This smart building was hacked by IBM researchers to show hacking risks associated with Internet of Things.
IBM security researchers are warning that building automation systems used to power so-called “smart buildings” pose a security risk to companies. According to Gartner, devices in smart homes and smart commercial buildings represented 45 percent of total connected things in use in 2015.
According to a new IBM X-Force report, all the appliances in an office that is controlled by smart devices is being countered by the inherent threat these devices can pose to the network to which they are attached. The ones that control your building’s heating, lighting and air conditioning are also no exception.
The IBM security researchers as part of a penetration test they carried out on their own initiative, chose a random building that had implemented smart IoT solutions for its employees, and hacked into its infrastructure just to prove a point about the lack of proper security measures in smart building and smart office environments.
Most of today’s BAS (Building Automation Systems) work in the same manner. Each building has a BAS controller, responsible for managing each of the building’s “smart” features and for collecting and aggregating data from various sensors (humidity, temperature, light, etc.). This BAS controller connects to the Internet through local Wi-Fi spots and the building router, where, in some cases, it sends data to manufacturers or central company servers that gather information from different buildings across the country.

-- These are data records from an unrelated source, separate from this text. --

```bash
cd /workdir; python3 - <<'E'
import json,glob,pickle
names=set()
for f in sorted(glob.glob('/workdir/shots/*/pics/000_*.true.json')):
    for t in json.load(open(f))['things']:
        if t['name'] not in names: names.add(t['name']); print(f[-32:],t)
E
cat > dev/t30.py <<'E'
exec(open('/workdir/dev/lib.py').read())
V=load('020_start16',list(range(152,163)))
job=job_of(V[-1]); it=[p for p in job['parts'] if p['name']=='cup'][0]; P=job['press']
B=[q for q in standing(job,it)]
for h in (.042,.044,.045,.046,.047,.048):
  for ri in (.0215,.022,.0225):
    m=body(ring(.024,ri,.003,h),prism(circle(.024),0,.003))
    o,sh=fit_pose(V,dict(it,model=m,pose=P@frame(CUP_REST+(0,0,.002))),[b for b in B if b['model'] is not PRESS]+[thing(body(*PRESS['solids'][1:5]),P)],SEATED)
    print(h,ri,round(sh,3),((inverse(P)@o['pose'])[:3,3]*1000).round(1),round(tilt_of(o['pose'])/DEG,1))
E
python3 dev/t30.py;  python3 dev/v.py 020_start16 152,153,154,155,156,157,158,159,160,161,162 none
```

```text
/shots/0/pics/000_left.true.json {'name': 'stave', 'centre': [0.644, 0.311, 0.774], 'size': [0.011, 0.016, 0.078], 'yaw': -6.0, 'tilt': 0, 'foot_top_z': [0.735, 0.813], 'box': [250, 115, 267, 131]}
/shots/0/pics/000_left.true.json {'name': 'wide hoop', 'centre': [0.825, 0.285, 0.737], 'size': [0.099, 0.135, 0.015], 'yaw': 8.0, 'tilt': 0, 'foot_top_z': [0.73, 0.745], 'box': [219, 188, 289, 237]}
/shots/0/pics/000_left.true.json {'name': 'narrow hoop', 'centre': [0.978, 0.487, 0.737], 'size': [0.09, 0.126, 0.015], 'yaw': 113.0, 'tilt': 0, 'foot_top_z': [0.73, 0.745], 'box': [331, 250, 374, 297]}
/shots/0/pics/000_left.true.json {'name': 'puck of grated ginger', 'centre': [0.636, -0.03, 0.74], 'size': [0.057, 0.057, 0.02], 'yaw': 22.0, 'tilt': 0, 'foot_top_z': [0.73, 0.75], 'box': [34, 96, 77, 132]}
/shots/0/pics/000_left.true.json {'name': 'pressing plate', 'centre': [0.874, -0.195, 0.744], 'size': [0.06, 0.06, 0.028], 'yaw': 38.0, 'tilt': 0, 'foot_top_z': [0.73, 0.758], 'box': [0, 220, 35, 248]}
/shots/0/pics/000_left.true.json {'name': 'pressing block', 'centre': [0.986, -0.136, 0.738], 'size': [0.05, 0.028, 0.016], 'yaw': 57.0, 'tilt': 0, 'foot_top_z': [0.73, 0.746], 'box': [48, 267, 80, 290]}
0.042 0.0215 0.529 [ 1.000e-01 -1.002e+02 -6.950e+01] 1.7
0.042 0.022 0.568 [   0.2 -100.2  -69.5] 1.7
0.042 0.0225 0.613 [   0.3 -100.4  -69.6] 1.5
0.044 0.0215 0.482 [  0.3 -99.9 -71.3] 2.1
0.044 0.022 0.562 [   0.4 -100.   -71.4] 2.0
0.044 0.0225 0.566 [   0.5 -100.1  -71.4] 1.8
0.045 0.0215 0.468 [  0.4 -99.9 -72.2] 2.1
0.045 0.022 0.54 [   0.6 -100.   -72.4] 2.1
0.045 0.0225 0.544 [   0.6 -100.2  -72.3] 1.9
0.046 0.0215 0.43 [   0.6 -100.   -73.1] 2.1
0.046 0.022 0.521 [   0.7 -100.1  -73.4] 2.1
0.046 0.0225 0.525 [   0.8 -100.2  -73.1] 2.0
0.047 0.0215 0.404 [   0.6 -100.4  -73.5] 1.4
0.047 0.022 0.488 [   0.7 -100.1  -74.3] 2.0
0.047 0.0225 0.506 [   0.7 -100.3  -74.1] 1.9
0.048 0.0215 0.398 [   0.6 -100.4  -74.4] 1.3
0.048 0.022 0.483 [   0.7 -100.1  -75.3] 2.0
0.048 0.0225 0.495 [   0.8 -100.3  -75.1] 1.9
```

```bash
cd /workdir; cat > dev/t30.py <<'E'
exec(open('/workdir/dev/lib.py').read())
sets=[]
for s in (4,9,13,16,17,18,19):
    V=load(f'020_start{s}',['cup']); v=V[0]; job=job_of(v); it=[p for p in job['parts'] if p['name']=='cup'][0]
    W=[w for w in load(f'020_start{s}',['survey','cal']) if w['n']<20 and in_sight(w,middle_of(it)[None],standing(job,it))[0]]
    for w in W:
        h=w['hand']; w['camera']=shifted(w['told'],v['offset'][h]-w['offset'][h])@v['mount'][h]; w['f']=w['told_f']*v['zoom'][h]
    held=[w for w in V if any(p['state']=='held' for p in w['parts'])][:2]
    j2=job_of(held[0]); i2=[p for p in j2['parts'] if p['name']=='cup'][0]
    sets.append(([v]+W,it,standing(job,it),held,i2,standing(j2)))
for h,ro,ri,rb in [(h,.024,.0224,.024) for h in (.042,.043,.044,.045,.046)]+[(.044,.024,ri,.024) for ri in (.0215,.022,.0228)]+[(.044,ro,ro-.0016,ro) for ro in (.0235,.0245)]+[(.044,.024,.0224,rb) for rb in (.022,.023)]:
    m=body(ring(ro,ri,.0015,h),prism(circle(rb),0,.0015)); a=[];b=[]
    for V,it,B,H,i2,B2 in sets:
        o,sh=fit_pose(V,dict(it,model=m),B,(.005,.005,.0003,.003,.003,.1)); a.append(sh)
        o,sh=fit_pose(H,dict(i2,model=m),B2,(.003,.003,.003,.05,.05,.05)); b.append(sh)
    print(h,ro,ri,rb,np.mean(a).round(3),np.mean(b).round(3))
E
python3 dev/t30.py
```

“Little attention is being paid to the potential cybersecurity risks created by smart office technology since these devices fall outside the scope of traditional IT. In fact, a recent survey of building automation system (BAS) operators found that only 29 percent had taken action or were in the process of taking action to improve cybersecurity for their Internet-connected systems,” X-Force researcher Paul Ionescu wrote in a blog.
To prove this point, Ionescu and other X-Force researchers put their skills to the test by conducting an ethical hacking exercise against a “smart office” in North America. The test was conducted with the aim of cracking into its main monitoring and control server that controls not only the building in question but also other locations in North America.
“We were surprised by the amount of very basic security errors that we found which allowed us to break into the system. Things like shared passwords and information stored in clear text within the devices made it significantly easier for us to eventually hack into the central command server, along with the vulnerabilities we identified in the router and BAS software,” Ionescu said to SCMagazine.com in an email.
A flaw in the system diagnostics page in the building automation software allowed the X-Force researchers to access configuration settings for the device, including encrypted passwords. From there, they were able to decrypt the passwords and discover the password for the central command server, which controls stations for several buildings across North America, he said.
The attackers then drove by the facility where the software was deployed and were able to gain access to the central command server by using that password and connecting to the system from outside the building through the Wi-Fi network, he added.
Not only this, the IBM researchers were able to change the basic environmental controls in all the buildings, but also door locks, fire alarms, security systems and even refrigeration units leaving the building susceptible to a physical burglary, Ionescu noted.
IBM said that the combination of weak security, Internet connectivity and vulnerable systems is common in the building management sector, exposing companies that own or even rent in modern office buildings to attack, said Diana Kelly, Executive Security Advisor at IBM.
IBM worked with the company to strengthen its security protocols but also reported the susceptibilties it discovered to the BAS manufacturer.
The experiment has brought to light a lot of points, which the team shares in its Penetration Testing a Building Automation System report, and plans to present at the InterConnect 2016 security conference.